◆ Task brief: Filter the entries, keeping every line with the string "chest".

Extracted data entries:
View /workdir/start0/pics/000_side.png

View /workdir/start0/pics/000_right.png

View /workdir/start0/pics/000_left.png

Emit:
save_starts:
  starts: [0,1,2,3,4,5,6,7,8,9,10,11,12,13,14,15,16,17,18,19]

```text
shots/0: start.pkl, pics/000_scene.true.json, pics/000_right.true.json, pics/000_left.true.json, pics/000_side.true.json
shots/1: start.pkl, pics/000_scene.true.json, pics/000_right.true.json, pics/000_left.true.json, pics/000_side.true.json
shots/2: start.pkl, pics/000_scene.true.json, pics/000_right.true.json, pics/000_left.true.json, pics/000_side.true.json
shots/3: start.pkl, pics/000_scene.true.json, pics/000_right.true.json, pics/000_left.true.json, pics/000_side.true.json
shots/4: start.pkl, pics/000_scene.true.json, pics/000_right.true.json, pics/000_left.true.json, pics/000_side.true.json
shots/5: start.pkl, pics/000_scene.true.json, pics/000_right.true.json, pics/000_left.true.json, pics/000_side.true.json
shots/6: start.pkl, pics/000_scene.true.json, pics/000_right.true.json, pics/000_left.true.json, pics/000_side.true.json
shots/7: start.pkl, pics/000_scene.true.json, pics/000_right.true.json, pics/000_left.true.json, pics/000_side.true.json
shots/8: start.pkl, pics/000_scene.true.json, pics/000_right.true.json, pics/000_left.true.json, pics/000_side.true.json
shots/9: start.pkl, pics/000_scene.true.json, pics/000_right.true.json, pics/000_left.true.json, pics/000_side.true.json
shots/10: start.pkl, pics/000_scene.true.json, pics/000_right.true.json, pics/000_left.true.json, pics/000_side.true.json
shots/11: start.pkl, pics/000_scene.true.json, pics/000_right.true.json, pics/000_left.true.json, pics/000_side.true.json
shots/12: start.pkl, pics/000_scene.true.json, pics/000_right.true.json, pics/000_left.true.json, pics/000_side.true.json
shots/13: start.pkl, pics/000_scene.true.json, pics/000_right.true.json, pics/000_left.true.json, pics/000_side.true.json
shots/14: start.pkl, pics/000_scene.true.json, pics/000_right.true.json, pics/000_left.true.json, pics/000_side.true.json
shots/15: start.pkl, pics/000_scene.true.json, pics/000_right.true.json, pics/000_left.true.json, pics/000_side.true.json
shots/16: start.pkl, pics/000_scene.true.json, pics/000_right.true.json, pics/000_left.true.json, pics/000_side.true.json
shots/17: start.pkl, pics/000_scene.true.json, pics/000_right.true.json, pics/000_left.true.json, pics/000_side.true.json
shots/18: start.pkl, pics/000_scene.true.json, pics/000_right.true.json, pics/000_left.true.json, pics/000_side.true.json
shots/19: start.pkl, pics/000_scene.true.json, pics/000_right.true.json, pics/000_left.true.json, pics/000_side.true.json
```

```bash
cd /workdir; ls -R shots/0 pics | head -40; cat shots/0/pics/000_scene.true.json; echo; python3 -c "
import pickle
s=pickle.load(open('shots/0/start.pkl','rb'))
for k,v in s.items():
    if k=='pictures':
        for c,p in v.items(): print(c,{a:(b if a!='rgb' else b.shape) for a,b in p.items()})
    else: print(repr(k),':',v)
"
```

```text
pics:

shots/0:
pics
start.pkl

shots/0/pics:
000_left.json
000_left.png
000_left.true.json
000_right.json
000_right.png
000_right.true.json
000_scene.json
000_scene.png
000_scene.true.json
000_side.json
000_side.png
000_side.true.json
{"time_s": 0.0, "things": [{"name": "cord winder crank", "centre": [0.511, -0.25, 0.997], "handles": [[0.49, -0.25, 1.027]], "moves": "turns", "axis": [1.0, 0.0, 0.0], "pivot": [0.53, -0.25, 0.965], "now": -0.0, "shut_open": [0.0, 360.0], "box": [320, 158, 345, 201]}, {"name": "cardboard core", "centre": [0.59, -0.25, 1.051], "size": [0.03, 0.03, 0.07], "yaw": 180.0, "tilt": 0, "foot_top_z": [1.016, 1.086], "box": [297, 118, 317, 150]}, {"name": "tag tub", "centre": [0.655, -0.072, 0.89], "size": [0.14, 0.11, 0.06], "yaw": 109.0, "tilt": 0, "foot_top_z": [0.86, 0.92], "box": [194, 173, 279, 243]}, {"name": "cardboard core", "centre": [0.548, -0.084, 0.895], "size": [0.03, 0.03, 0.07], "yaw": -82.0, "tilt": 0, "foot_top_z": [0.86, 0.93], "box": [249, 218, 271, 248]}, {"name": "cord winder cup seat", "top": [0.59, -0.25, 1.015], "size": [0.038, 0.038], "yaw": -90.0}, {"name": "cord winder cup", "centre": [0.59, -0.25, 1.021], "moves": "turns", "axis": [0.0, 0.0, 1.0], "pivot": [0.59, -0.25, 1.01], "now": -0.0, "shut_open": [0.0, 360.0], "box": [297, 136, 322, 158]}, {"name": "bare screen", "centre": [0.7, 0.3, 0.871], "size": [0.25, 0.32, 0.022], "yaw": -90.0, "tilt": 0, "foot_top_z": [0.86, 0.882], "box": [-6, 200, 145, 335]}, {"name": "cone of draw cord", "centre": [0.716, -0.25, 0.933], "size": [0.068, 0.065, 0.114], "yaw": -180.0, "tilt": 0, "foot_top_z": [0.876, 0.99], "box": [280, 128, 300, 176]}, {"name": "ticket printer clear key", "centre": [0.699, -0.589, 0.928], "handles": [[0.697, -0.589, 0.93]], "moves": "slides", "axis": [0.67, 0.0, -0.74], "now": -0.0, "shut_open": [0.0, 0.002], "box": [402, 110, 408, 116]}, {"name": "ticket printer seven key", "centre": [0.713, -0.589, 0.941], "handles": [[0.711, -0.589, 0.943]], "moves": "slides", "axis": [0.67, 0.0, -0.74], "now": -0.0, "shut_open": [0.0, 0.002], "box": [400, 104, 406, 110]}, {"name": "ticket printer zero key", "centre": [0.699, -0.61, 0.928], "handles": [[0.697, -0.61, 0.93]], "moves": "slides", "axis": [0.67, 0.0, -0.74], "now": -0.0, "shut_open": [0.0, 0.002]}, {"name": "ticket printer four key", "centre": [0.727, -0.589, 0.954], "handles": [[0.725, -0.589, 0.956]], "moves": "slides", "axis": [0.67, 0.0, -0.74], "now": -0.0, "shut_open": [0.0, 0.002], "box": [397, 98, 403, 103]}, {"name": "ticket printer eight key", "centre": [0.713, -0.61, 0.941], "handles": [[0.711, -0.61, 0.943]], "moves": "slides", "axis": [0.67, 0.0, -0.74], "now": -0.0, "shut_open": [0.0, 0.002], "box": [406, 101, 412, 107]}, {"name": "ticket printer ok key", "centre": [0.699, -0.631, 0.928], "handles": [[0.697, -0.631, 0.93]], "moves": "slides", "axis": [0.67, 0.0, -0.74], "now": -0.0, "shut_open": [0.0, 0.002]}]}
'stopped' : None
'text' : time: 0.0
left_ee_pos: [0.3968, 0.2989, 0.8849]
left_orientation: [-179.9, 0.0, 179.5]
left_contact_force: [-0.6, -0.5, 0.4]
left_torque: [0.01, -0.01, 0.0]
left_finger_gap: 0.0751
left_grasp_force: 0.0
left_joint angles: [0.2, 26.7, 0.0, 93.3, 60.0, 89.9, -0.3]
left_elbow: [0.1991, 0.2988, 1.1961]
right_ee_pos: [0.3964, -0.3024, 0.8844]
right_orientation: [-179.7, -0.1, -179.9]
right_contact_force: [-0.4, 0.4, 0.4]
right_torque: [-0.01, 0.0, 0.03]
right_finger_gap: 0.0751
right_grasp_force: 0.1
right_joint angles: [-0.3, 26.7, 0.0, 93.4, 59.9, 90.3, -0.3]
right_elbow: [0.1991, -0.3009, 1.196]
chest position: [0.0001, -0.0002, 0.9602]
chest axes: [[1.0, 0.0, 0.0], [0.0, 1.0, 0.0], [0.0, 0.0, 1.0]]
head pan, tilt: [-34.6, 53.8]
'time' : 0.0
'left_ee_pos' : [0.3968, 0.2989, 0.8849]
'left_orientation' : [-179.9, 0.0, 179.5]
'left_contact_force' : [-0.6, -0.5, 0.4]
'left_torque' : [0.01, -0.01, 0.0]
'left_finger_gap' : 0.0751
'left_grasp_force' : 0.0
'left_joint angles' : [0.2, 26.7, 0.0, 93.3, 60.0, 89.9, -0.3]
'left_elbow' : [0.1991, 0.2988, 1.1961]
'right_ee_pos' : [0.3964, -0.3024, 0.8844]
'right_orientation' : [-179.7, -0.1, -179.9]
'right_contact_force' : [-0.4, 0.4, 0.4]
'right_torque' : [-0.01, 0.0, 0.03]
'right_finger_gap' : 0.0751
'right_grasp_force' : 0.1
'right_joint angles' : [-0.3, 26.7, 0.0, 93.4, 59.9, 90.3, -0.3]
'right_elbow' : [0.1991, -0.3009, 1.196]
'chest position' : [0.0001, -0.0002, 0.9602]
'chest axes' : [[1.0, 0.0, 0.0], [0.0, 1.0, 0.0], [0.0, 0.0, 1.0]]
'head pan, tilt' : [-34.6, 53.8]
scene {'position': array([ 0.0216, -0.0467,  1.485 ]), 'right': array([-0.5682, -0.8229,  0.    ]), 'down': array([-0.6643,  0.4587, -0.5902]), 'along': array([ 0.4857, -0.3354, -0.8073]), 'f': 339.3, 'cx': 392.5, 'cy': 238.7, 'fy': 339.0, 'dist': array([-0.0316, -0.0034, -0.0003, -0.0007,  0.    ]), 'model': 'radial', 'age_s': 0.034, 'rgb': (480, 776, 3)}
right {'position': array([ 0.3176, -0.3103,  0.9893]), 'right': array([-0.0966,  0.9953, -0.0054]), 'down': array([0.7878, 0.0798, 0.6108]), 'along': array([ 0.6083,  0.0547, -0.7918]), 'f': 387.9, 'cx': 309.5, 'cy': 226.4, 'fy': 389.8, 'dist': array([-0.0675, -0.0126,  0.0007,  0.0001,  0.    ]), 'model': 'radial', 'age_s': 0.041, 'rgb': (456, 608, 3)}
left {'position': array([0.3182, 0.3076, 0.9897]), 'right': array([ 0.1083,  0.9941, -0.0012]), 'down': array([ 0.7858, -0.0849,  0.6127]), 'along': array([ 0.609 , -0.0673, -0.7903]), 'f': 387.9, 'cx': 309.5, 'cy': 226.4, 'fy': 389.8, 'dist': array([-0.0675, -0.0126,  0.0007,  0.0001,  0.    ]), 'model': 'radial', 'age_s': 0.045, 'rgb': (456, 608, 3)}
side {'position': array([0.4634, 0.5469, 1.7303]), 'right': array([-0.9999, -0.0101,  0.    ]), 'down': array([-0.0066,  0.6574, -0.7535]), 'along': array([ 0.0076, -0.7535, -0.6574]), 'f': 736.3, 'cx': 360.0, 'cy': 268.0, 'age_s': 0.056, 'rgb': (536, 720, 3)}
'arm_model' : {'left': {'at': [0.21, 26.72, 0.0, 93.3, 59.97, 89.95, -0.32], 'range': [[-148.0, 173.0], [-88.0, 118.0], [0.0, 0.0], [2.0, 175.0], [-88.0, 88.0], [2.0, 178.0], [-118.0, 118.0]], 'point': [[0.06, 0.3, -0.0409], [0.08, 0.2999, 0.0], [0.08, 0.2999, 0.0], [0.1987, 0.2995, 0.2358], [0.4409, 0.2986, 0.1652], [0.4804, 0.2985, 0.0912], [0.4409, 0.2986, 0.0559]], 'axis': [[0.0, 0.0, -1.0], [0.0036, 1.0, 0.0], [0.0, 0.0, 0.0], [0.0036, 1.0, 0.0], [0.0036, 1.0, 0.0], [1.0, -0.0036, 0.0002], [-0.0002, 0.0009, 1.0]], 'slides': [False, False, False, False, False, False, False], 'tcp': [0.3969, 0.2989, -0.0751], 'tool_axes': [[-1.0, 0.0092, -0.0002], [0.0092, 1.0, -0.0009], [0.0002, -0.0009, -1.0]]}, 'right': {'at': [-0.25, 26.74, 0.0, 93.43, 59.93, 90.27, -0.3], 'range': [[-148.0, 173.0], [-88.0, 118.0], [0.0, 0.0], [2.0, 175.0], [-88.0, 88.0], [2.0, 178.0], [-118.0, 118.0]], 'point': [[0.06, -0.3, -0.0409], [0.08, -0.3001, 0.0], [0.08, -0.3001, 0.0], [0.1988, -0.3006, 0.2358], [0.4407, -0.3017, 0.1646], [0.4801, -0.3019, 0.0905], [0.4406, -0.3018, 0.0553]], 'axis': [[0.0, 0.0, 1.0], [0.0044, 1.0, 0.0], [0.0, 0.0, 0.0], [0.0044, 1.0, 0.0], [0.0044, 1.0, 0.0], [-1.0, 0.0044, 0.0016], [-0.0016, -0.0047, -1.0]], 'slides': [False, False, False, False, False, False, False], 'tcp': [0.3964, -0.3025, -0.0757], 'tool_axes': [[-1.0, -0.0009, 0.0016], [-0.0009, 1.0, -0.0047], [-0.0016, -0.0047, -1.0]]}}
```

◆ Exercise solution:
chest position: [0.0001, -0.0002, 0.9602]
chest axes: [[1.0, 0.0, 0.0], [0.0, 1.0, 0.0], [0.0, 0.0, 1.0]]
'chest position' : [0.0001, -0.0002, 0.9602]
'chest axes' : [[1.0, 0.0, 0.0], [0.0, 1.0, 0.0], [0.0, 0.0, 1.0]]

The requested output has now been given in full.